Le chemin du Grésy, situé dans la zone Chailly, large de six mètres, ne comportait que sept places de stationnement balisées en "zone bleue avec macaron M", toutes situées sur le tronçon se trouvant à son extrémité nord. Le service des routes et de la mobilité de la ville de Lausanne ayant constaté que de nombreux automobilistes stationnaient tout le long du chemin sans gêner la circulation a proposé, afin de gérer au mieux l'occupation du domaine public et par souci d'équité et d'égalité de traitement à l'intérieur de la zone, d'y réglementer le parcage et de créer quinze places de stationnement supplémentaires réparties sur toute la longueur du chemin.
Par décision du 1er septembre 2005, publiée dans la FAO du 27 septembre 2005, au chapitre des prescriptions et restrictions spéciales concernant le trafic routier, la municipalité de Lausanne a ainsi prévu dans le chemin du Grésy la création de 15 places de parc au moyen du signal OSR 4.18 "Parcage avec disque de stationnement" zone bleue, sauf autorisation M. Plusieurs habitants du quartier ont formé des oppositions contre cette mesure.
B. Par acte posté le 16 octobre 2005, M. et Mme René Kellerer, Mme Susanne Fell, Mme Catherine Fell et M. et Mme Jean-François Longchamp, habitants du chemin du Grésy, ont recouru contre cette décision auprès du Tribunal administratif. Ils estiment que la création de places de parc et la mise en zone à macarons dans le chemin du Grésy ne répond à aucun besoin actuel ou nécessaire et demandent que la mesure envisagée soit complètement réexaminée. Ils expliquent que les propriétaires des villas bordant le chemin se sont toujours parqués devant leurs maisons sans gêner la circulation et que ce chemin est utilisé essentiellement par les résidants et leurs visiteurs, aucun pendulaire ou personne étrangère au quartier ne s'y parquant durant la journée. Ils critiquent en outre la disposition des places de parc, notamment la disposition alternée qu'ils estiment inutile et dangereuse, surtout pour les nombreux enfants du quartier. Ils soutiennent que la mesure envisagée n'a pas sa raison d'être dans un quartier de villas mais va surtout compliquer la circulation et les manoeuvres quotidiennes, vu le manque de visibilité à la sortie de certains garages.
C. A la suite de la requête de l'autorité intimée qui a notamment expliqué qu'une rencontre allait être organisée avec les habitants du chemin contestant la mesure, dont les recourants, la procédure a été suspendue. Une séance d'information a été organisée par les autorités le 1er février 2006. L'implantation des places de stationnement étant notamment contestée par les participants, il leur a été proposé de présenter un contreprojet concernant celle-ci. Le 24 février 2006, les recourants ont demandé au service des routes et de la mobilité s'il était possible de prévoir des places en zone blanche ou de maintenir le statu quo. Une proposition de modifier très légèrement l'emplacement des places de parc a été présentée par d'autres participants à la séance d'information. Aucun accord n'ayant pu être trouvé avec l'autorité intimée, les recourants ont requis la reprise de la procédure par courrier du 18 mai 2006.

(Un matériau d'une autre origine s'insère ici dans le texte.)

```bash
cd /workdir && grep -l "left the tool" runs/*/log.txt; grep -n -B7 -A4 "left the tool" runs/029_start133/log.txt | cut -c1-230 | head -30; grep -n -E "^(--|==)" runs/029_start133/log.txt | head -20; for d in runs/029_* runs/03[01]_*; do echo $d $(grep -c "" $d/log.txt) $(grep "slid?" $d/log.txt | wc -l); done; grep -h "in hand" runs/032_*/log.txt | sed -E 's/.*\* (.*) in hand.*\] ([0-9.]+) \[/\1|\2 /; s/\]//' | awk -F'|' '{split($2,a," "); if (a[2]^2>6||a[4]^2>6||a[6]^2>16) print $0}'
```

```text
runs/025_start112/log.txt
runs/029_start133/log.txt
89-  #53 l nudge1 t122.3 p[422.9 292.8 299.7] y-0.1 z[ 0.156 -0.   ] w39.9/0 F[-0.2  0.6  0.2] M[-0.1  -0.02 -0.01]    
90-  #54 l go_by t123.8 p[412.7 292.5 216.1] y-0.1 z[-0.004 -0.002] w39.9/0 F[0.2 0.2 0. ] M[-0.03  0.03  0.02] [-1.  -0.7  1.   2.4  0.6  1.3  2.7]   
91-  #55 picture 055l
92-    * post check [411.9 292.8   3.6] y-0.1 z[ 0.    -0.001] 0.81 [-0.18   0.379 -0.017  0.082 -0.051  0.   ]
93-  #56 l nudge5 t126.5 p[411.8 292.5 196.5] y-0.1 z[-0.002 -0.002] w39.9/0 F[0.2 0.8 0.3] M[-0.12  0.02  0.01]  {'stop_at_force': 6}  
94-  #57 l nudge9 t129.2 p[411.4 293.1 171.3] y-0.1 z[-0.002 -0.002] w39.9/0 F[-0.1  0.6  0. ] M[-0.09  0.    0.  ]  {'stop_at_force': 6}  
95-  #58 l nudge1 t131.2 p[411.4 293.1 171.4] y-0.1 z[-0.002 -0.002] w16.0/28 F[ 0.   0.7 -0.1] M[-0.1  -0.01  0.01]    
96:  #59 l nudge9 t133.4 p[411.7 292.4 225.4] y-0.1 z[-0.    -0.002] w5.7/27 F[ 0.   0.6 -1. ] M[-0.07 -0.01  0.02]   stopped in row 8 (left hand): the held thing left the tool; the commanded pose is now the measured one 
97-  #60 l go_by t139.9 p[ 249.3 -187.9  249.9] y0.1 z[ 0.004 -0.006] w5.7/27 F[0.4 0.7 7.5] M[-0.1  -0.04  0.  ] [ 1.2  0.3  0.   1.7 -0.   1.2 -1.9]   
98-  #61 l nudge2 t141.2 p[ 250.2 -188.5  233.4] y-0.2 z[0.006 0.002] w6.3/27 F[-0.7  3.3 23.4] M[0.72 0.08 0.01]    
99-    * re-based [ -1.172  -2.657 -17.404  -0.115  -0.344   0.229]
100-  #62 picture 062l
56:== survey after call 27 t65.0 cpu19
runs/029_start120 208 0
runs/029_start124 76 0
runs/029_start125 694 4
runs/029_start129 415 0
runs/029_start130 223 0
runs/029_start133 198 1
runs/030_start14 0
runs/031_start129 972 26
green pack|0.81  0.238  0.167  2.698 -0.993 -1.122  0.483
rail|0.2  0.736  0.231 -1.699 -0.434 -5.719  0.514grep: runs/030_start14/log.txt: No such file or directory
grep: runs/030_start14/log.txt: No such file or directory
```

D. Dans ses déterminations du 7 juillet 2006, la municipalité de Lausanne a conclu au rejet du recours avec suite de frais et dépens. Elle constate que la mesure querellée a fait l'objet d'une analyse consciencieuse et respecte les principes du droit administratif, notamment ceux de la proportionnalité et de l'égalité de traitement. Elle relève que la décision s'inscrit dans une politique de stationnement cohérente.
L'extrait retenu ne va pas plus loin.